Al cruzar el umbral, el aire cambió. Olía a polvo viejo y carne quemada. Los estantes se extendían hacia lo alto, perdidos en la penumbra. Los libros no tenían lomos de cuero, sino de piel tensada y tatuada. Víctor se acercó a uno: "Las confesiones de un asesino de versos", decía el título, escrito en letras que latían como venas.
—No toques lo que no puedes pagar —una voz áspera, como papel de lija, resonó desde las sombras.
Un hombre emergió tras un mostrador de vértebras apiladas. Era alto, envuelto en un manto de telarañas y vendas amarillentas. Sus cuencas vacías supuraban un líquido negro, y en lugar de manos, tenía garras de pergamino enrollado.
—¿Eres el bibliotecario? —preguntó Víctor, tratando de ocultar el temblor de sus manos.
—Soy el archivista de lo que nunca debió escribirse —respondió el hombre, señalando con una garra hacia los estantes—. Busca tu nombre. Todos terminan aquí.
Víctor recorrió los pasillos. Los títulos eran heridas abiertas: "El diario del hijo olvidado", "Las lágrimas de un poeta sordo", "Elegía para un amor que nunca existió". Hasta que lo encontró. En un estante bajo, casi escondido, un volumen delgado titulado "Víctor H.: Crónica de un Hundimiento".
Al abrirlo, las páginas estaban escritas en una letra temblorosa que reconocía como la suya. Relatos de sus noches en bares miserables, borradores de poemas jamás terminados, confesiones que había quemado en un bidón de basura años atrás. Pero al llegar a las últimas páginas, solo había blanco. Un vacío tan denso que le ardieron los ojos.
—Tu historia está incompleta —dijo el bibliotecario, apareciendo tras él sin hacer ruido—. El Autor dejó espacio para un final... si te atreves a escribirlo.
—¿Qué autor? —rugió Víctor, arrojando el libro al suelo—. ¡No soy un personaje!
El bibliotecario se inclinó, recogiendo el volumen con sus garras de pergamino.
—Todos somos personajes. Hasta él.
Señaló hacia el fondo de la biblioteca, donde una niña de trenzas sucias hojeaba un libro gigante. Su vestido estaba hecho de páginas arrancadas, y sus pies descalzos dejaban huellas de tinta en el suelo.
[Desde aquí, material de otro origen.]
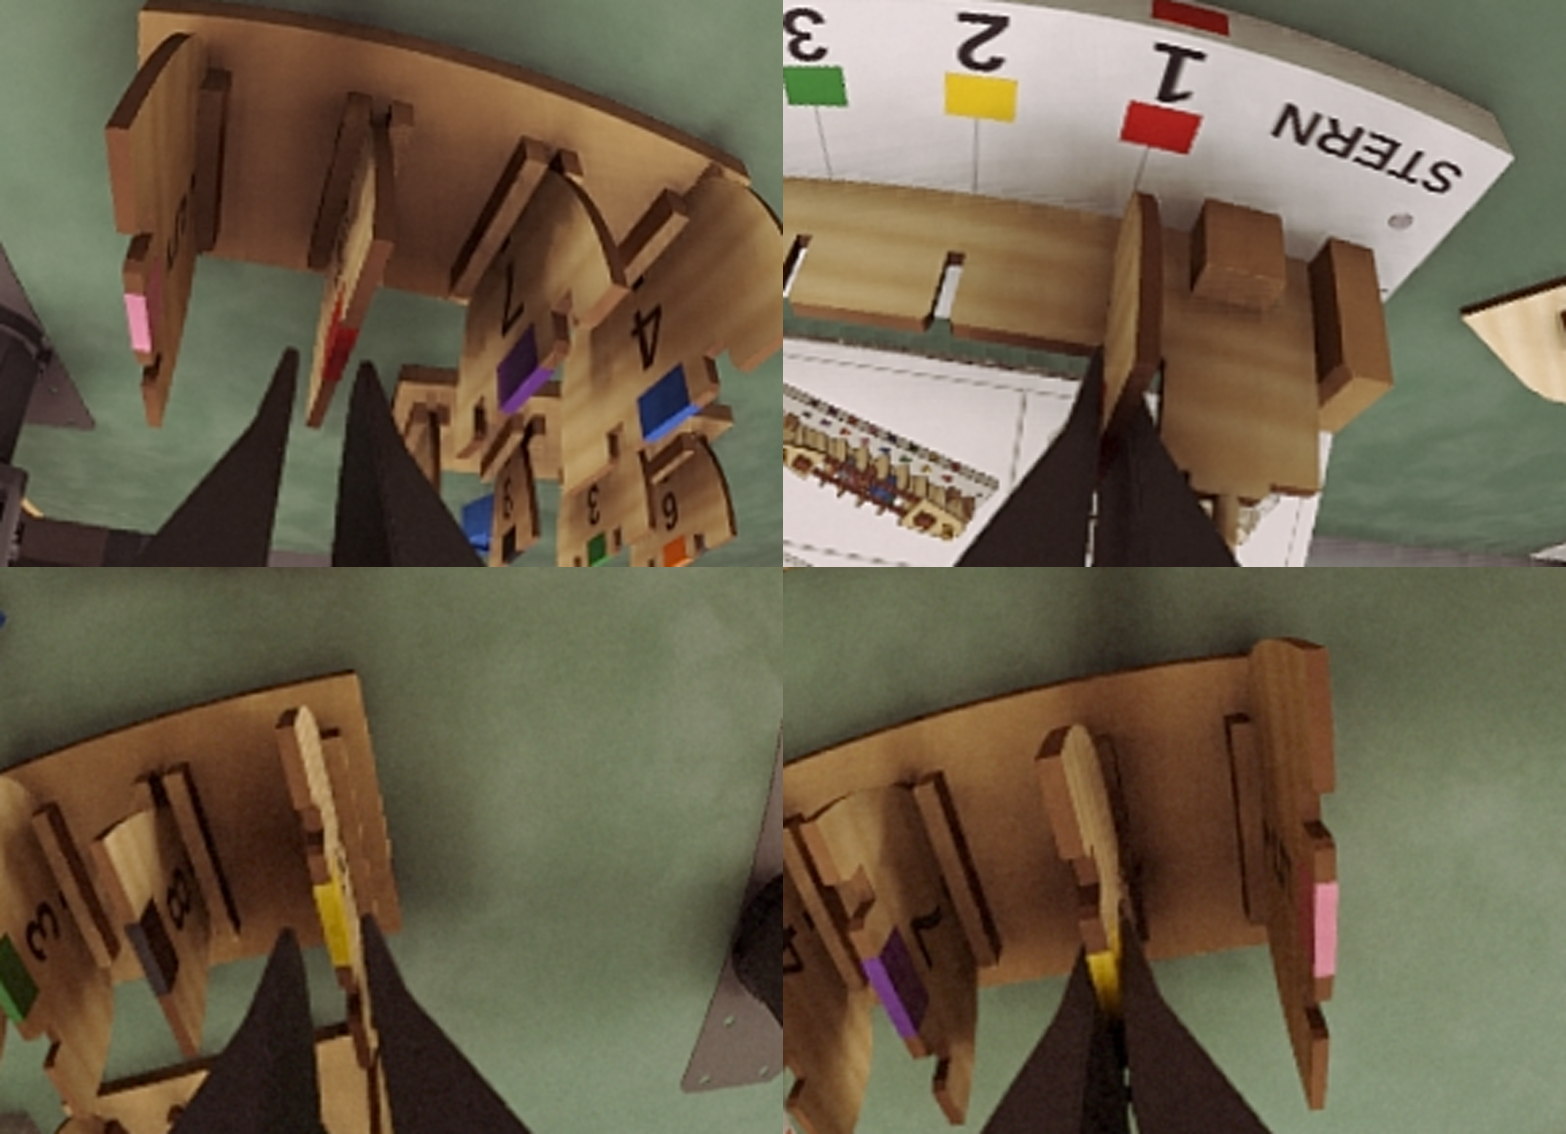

—La luz duele más que la oscuridad —leyó la niña en voz alta, y Víctor sintió un escalofrío—. Pero la oscuridad... la oscuridad sabe tu nombre.
La reconoció. Era la misma voz que había escuchado en el desierto, la misma risa de hielo.
—¿Qué eres? —susurró, acercándose.
La niña alzó la vista. Sus ojos eran dos pozos negros, idénticos a los del bibliotecario.
—Soy lo que queda cuando apagas la lámpara —dijo, y señaló el libro en sus manos—.Tú también estás aquí. En la página 42.
Víctor miró el libro. Era un bestiario ilustrado con criaturas hechas de versos. En la página señalada, un hombre con su rostro gritaba desde un pozo de tinta, rodeado de ratas que recitaban sus propios poemas.
—Ella es la guardiana de los márgenes —explicó el bibliotecario—. Los espacios en blanco donde el Autor esconde sus miedos.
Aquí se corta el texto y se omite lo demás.